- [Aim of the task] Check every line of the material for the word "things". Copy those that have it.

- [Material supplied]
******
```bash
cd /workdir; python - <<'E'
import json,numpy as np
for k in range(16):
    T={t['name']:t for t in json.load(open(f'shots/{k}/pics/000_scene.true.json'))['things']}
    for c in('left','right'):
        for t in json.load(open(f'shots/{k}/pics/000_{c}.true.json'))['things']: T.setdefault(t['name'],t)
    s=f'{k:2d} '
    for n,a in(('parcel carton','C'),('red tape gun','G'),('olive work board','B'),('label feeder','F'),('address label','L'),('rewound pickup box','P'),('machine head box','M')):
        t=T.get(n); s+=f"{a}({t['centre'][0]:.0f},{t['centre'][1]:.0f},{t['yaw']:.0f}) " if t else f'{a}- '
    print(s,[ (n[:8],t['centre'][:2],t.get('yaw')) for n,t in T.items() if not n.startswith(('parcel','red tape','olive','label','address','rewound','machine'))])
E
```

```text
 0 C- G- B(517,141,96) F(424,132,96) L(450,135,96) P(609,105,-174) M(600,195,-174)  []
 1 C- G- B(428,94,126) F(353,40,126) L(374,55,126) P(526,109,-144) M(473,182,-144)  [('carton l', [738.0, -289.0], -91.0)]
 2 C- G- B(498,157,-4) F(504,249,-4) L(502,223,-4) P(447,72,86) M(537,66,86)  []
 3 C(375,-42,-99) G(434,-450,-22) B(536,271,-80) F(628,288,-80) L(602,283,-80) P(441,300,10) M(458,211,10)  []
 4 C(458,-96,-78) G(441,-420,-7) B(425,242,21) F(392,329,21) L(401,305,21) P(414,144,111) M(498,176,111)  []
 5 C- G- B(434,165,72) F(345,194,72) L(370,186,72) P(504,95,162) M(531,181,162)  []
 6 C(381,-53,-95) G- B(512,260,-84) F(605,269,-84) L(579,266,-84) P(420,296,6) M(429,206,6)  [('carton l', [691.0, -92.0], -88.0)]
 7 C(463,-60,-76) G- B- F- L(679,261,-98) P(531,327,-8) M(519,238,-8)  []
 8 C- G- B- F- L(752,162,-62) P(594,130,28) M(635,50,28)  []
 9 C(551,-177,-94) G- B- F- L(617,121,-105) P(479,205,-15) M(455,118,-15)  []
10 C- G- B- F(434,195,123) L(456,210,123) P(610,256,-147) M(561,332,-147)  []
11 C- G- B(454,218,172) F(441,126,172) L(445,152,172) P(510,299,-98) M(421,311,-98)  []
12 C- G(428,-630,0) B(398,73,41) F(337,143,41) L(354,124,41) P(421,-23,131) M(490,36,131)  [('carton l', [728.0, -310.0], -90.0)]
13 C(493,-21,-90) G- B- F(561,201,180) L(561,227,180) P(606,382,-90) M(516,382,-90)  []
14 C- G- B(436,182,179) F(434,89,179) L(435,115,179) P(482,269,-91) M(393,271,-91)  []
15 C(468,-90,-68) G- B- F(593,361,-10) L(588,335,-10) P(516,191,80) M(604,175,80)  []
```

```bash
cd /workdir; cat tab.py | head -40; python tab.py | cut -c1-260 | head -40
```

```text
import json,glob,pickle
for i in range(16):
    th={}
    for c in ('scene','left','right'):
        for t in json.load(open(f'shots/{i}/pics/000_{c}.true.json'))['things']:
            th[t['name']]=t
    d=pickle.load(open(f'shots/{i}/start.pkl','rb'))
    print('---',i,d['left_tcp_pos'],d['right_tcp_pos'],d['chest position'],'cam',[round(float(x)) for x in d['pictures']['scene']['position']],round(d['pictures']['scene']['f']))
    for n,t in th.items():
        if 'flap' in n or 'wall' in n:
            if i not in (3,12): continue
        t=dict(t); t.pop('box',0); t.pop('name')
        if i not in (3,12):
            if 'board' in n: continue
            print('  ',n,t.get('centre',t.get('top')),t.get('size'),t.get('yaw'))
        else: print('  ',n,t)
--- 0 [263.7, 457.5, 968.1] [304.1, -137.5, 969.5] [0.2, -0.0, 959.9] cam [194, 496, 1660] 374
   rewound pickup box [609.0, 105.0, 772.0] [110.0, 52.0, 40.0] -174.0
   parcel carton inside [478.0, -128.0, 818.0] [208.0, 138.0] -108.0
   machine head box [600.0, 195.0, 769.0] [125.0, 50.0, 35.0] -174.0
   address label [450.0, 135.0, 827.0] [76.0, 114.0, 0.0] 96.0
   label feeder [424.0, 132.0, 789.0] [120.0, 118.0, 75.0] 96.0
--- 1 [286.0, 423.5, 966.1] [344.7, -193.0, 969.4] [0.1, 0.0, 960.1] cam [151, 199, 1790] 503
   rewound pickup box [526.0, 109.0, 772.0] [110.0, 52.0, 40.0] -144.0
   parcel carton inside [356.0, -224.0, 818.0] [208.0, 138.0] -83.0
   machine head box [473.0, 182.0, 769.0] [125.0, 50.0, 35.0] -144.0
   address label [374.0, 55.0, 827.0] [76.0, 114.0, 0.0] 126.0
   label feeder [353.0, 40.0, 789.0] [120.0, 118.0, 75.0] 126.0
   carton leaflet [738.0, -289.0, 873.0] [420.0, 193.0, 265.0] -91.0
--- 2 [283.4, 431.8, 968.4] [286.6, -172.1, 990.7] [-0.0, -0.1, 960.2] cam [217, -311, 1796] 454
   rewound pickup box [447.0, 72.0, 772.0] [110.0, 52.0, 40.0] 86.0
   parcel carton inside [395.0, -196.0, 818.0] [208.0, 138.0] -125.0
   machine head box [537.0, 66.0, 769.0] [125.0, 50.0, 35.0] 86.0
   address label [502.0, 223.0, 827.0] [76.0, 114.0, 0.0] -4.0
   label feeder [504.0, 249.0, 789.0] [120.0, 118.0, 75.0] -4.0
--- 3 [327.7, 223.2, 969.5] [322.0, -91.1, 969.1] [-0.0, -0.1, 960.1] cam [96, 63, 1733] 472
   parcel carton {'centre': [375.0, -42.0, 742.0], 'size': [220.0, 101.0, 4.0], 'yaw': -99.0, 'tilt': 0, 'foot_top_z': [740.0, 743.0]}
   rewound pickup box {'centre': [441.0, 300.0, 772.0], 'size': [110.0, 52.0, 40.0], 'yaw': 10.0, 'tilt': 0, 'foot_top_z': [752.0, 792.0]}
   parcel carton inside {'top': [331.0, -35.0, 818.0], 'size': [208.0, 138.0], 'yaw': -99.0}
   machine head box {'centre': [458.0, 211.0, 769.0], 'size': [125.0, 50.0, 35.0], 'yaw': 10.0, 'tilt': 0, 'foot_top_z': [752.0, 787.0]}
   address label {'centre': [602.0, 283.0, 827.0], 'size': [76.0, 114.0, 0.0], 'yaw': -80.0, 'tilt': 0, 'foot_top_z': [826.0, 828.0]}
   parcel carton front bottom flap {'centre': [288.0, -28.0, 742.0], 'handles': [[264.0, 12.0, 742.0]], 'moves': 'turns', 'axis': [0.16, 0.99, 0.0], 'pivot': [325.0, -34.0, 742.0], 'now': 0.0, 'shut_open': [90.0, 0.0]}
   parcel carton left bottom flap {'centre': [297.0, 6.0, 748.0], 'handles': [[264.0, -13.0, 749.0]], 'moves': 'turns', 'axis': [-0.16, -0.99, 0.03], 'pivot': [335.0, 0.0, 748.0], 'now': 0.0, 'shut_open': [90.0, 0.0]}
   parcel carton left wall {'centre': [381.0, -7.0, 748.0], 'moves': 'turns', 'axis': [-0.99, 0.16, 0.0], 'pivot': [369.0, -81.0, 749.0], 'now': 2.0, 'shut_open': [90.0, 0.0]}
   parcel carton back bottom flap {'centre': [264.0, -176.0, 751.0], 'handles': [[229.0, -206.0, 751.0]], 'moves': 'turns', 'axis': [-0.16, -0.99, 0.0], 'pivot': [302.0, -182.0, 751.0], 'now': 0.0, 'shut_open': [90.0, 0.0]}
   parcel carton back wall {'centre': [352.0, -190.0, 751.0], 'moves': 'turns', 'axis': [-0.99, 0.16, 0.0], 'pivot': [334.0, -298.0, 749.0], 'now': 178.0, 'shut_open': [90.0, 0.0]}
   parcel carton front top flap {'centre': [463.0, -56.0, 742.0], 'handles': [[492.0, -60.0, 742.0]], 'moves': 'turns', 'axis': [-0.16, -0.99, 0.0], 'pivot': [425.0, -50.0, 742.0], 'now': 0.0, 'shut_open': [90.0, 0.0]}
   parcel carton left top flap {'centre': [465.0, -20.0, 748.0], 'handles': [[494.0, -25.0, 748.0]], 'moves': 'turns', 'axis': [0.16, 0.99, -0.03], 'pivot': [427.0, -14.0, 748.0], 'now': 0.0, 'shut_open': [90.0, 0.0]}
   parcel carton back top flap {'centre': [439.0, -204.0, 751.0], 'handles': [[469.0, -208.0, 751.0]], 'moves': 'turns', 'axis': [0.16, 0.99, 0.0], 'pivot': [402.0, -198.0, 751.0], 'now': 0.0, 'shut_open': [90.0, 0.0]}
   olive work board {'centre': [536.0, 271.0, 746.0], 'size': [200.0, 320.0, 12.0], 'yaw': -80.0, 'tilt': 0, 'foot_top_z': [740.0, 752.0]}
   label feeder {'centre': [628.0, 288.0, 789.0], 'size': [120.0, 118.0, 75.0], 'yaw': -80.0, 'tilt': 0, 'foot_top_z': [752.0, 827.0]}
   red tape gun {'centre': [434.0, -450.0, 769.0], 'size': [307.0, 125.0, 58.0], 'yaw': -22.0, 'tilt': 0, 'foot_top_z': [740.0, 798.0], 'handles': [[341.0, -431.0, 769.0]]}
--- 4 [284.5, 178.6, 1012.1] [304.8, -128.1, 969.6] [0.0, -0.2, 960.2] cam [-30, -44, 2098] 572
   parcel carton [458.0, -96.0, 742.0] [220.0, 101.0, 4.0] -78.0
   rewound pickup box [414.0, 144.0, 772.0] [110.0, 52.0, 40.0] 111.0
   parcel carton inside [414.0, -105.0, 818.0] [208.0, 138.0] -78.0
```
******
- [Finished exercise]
    T={t['name']:t for t in json.load(open(f'shots/{k}/pics/000_scene.true.json'))['things']}
        for t in json.load(open(f'shots/{k}/pics/000_{c}.true.json'))['things']: T.setdefault(t['name'],t)
        for t in json.load(open(f'shots/{i}/pics/000_{c}.true.json'))['things']:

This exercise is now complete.